The Atari chipset was designed to bridge the gap between a game console and a computer terminal. For games, it would use 160x hardware based on the video generation methods used in the 2600, but with a dedicated DMA engine (Antic). For applications, it would also have a basic 320 mode with minimal features. This was considered sufficient in the late 70s. The real tragedy is that Atari spent millions on various projects that never saw the light of day, but the development of their graphics capabilities ended with GTIA (and the subsequent chasing off of their best engineers). That was the beginning of the end.

I tried the A8 first and struggled with it so the C64 seemed easier to me personally, and for the kind of things i prefer coding the C64 is easier overall. But mileage varies depending on what you want to write, really.

To me the C64 always seemed simpler and more logical, except the SID has always bewildered me and I've never been able to figure out how to make it do anything.

Both machines are cake if you're just writing a text adventure or some application package like a word processor. When you try to write a complex game with music and lots of stuff moving around, that's when things get hairy.

A lot of us have a love/hate relationship with the C64. The Atari's Q/C was miles better (at least pre-XE) and the 400/800 especially are very sturdy machines with elegant, thoughtful expansion and a simple, logical, menu-driven DOS (as opposed to typing OPEN,15,8,15:PRINT#"S:FILE":CLOSE15 to delete a file). Atari put a lot of TLC into the 400/800 and wanted to make them usable by non-neckbeards.

Attirra is a far better emulator than VICE, which I'm not a fan of.

I've used VICE for years and never had any major complaints.

Eh...it's not bad, but C64+1541 emulation is more advanced than other stuff and PAL emulation is better than NTSC emulation.

By the way, Bil Herd has outright denied that he or any other engineers at Commodore deliberately set out to make shoddy products (what engineer would?) He said all such considerations were due to management wanting to make things as cheap as they could.

t was a cheap computer, it was bowlfuls of fun. Its sound was not for everyone. It was unreliable for all but a few people I've met. I repaired a lot of them. The power supply was evil and killed more than just stuff on the board in the breadbox... It had heat problems, the chips are delicate and easy to kill. I don't think you will find an intellectually honest person who won't admit to most of what has been stated.

My cousin said he never had a C64 outright die on him, but his Atari 800XL crapped out soon after he got it due to the Micron RAM chips going south. He got a replacement PCB which lasted a few years before experiencing another RAM failure.
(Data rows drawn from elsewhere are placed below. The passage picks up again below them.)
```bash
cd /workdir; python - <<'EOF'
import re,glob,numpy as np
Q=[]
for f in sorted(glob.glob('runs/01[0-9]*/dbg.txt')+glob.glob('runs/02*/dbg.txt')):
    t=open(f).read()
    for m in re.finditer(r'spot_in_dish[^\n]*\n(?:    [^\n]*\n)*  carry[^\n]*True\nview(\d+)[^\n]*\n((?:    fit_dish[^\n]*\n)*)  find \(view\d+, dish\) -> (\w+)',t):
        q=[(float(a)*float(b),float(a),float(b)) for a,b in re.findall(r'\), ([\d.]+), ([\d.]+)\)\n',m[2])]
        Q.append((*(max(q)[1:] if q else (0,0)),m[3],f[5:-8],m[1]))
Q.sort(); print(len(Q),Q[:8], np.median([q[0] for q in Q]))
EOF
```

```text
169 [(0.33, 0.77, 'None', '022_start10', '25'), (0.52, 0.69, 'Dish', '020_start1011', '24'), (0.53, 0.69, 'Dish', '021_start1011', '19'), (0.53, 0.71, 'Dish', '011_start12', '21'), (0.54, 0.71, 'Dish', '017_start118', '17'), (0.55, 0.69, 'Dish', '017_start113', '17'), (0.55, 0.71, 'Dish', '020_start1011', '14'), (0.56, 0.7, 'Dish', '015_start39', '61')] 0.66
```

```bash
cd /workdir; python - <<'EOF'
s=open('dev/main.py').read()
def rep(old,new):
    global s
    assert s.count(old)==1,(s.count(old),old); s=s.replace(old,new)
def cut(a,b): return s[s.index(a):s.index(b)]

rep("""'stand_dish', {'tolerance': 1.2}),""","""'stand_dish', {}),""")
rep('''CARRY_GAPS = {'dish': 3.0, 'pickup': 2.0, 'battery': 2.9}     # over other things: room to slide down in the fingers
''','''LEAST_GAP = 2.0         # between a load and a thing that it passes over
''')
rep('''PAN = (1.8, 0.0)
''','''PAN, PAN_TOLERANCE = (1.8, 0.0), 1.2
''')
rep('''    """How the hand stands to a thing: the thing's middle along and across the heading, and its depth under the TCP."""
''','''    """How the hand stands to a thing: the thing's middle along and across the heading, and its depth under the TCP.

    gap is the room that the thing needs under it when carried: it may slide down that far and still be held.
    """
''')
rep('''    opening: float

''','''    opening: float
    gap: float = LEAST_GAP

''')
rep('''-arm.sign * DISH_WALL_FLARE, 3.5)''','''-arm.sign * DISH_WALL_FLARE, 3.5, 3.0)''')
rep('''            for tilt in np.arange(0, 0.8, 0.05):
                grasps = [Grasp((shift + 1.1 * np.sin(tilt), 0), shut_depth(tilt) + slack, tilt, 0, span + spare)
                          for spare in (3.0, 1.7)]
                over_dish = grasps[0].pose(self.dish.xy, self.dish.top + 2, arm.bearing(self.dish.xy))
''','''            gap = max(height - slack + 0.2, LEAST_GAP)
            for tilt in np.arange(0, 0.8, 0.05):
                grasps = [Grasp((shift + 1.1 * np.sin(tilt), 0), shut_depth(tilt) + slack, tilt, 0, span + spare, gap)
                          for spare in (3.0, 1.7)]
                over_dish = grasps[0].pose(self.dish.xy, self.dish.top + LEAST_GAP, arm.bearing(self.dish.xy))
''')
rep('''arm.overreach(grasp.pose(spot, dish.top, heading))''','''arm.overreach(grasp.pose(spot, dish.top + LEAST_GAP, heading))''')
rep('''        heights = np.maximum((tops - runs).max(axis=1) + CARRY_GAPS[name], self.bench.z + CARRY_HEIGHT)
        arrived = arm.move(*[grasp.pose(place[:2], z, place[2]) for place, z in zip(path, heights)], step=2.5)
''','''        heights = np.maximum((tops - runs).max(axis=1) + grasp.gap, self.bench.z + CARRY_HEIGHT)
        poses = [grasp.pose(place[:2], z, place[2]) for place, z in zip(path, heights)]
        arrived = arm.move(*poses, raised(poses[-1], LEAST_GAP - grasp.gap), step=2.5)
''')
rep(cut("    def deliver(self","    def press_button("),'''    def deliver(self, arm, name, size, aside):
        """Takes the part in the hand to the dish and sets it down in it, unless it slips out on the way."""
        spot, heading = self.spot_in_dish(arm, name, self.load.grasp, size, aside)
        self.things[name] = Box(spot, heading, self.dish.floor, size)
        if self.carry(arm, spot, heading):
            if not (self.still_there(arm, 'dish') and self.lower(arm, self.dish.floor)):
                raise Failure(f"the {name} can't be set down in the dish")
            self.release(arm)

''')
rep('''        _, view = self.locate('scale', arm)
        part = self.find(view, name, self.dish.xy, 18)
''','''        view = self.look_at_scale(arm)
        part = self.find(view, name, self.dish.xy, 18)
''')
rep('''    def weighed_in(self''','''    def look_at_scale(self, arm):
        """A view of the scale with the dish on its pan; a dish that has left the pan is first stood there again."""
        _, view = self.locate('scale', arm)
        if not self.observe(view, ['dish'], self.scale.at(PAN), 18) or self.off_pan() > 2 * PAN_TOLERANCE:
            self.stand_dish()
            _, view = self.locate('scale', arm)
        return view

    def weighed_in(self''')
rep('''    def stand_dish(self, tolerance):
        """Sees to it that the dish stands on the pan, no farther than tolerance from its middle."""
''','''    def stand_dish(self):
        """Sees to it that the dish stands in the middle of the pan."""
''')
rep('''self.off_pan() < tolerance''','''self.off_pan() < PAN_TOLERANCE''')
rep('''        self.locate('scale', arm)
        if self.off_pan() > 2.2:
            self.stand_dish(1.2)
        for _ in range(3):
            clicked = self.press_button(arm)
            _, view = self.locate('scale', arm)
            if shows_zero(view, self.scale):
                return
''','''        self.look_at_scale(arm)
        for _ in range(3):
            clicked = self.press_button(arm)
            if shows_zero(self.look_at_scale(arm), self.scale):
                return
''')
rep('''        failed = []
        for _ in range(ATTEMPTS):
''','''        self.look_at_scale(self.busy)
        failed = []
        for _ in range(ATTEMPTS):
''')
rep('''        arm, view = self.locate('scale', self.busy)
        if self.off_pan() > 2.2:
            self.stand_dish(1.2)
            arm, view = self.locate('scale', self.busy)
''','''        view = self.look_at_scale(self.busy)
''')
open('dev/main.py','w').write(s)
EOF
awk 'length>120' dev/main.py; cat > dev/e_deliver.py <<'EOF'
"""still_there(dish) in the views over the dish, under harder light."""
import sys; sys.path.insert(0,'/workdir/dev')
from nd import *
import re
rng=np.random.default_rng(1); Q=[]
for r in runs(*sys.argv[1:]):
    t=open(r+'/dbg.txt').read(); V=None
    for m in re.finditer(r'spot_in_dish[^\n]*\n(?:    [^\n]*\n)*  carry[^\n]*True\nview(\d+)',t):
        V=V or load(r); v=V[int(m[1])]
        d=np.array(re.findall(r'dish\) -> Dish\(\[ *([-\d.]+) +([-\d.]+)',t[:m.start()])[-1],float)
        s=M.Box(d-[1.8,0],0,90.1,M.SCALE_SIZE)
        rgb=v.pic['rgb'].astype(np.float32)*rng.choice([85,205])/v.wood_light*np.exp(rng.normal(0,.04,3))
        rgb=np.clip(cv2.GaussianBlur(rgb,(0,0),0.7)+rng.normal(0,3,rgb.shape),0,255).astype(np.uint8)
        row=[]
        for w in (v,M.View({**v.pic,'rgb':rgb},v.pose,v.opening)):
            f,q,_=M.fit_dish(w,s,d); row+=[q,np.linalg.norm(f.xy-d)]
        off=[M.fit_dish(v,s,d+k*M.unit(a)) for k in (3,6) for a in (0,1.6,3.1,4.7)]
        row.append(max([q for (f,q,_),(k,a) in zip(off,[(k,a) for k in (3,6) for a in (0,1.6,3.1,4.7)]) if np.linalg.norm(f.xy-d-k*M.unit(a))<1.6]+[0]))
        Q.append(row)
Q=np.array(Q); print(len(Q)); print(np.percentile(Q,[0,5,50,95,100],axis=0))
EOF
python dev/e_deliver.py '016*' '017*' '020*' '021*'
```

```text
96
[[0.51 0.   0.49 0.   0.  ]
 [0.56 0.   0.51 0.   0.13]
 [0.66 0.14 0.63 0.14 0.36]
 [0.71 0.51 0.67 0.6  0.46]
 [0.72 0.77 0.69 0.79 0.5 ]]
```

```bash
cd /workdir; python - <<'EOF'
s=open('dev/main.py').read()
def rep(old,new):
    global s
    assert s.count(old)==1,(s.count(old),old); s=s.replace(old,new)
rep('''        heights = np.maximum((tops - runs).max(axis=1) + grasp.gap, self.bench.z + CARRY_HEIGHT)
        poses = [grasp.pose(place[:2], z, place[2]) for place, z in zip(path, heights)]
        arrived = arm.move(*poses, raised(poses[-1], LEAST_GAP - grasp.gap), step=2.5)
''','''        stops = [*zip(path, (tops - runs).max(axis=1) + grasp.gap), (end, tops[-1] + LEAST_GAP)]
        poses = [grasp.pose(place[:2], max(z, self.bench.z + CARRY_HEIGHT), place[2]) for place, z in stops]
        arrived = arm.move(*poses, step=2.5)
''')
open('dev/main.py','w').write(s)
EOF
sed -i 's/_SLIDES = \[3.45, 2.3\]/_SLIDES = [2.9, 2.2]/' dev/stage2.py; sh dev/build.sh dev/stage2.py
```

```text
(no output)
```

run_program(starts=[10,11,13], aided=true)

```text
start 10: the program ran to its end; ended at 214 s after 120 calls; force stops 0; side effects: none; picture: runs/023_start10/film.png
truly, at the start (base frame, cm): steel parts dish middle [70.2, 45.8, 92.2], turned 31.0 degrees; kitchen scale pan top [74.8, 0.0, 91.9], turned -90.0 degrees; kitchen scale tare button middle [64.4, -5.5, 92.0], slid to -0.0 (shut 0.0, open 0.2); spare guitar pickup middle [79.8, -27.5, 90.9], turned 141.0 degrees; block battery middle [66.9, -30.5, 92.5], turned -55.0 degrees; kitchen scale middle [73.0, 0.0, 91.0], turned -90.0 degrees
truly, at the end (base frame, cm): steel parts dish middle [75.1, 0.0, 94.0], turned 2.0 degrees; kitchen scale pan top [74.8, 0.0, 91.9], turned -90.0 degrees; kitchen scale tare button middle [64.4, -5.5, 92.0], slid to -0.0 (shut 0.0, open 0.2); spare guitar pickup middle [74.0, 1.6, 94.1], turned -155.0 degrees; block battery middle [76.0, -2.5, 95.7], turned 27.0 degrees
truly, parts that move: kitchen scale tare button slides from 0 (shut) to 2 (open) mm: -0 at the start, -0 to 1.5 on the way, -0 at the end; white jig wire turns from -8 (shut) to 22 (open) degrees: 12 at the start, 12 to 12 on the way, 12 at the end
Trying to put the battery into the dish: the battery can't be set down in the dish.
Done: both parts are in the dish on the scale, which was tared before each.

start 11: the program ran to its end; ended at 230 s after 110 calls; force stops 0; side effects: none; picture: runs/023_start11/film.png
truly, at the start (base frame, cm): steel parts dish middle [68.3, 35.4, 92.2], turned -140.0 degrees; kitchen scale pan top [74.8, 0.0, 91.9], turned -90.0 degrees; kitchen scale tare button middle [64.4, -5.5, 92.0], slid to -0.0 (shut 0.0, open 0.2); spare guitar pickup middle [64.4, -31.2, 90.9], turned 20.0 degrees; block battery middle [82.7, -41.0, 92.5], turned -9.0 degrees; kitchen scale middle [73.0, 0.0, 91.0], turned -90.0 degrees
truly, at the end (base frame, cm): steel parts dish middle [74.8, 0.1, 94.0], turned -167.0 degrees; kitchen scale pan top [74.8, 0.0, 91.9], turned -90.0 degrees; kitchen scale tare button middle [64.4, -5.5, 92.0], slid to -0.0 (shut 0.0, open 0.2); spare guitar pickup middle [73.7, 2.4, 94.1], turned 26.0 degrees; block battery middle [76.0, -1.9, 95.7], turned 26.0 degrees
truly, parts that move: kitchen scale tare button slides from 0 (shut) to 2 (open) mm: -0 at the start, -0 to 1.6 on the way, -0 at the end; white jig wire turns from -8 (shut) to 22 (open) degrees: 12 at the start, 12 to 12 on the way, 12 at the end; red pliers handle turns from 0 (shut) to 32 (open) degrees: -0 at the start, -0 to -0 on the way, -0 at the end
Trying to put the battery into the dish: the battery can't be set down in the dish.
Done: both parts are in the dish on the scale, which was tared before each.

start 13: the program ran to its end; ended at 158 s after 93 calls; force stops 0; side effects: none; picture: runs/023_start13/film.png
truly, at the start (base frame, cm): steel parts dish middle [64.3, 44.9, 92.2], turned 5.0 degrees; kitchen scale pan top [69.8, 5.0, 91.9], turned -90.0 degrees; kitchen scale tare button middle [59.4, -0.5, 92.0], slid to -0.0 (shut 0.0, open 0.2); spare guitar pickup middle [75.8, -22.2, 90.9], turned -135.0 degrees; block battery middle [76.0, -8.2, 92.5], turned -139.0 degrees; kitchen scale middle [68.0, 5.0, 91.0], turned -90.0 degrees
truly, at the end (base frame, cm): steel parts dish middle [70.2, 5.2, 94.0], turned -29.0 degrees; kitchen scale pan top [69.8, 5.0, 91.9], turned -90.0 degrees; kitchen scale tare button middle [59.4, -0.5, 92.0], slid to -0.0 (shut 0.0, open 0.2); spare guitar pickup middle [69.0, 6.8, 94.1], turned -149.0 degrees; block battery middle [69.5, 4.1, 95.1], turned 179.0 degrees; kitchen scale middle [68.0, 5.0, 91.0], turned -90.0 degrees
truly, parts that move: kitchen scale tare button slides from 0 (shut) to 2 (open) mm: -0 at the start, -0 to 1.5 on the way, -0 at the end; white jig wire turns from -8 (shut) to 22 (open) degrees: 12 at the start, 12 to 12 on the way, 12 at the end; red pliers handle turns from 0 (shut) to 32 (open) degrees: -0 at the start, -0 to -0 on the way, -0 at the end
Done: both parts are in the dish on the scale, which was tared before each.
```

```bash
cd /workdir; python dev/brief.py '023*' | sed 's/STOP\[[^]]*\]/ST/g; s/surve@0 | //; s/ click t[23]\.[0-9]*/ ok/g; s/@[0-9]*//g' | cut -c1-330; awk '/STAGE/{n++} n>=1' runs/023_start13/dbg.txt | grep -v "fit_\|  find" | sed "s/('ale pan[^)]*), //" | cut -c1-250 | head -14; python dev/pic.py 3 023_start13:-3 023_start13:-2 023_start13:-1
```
Funny, my dad worked at an electronics repair center and he said busted C64s were a routine occurrence--blown ICs, blown PSUs. He said he could count on his fingers the number of times they had to fix an Apple II or an Atari. Atari had several PSUs and word quickly got around that the ingot was bad news and to avoid it.

Bil Herd said he suggested they attach some diodes to test equipment because it was shorting out machines on the assembly line. Supposedly removing a speed bump outside the factory that trucks taking out a shipment drove over helped improve reliability of C64s as well. He said they also developed a beryllium lead frame to remove trapped heat from chip dies and reduce the chance of them overheating and self-destructing.

Somewhere in my basement lie buried my childhood Atari 800XL and 65XE that haven't been used in at least 20 years. AFAIR the 65XE is fucked (goes straight to Self Test on power on for whatever reason). One of these days I'm gonna get a CRT TV and have a nostalgia trip.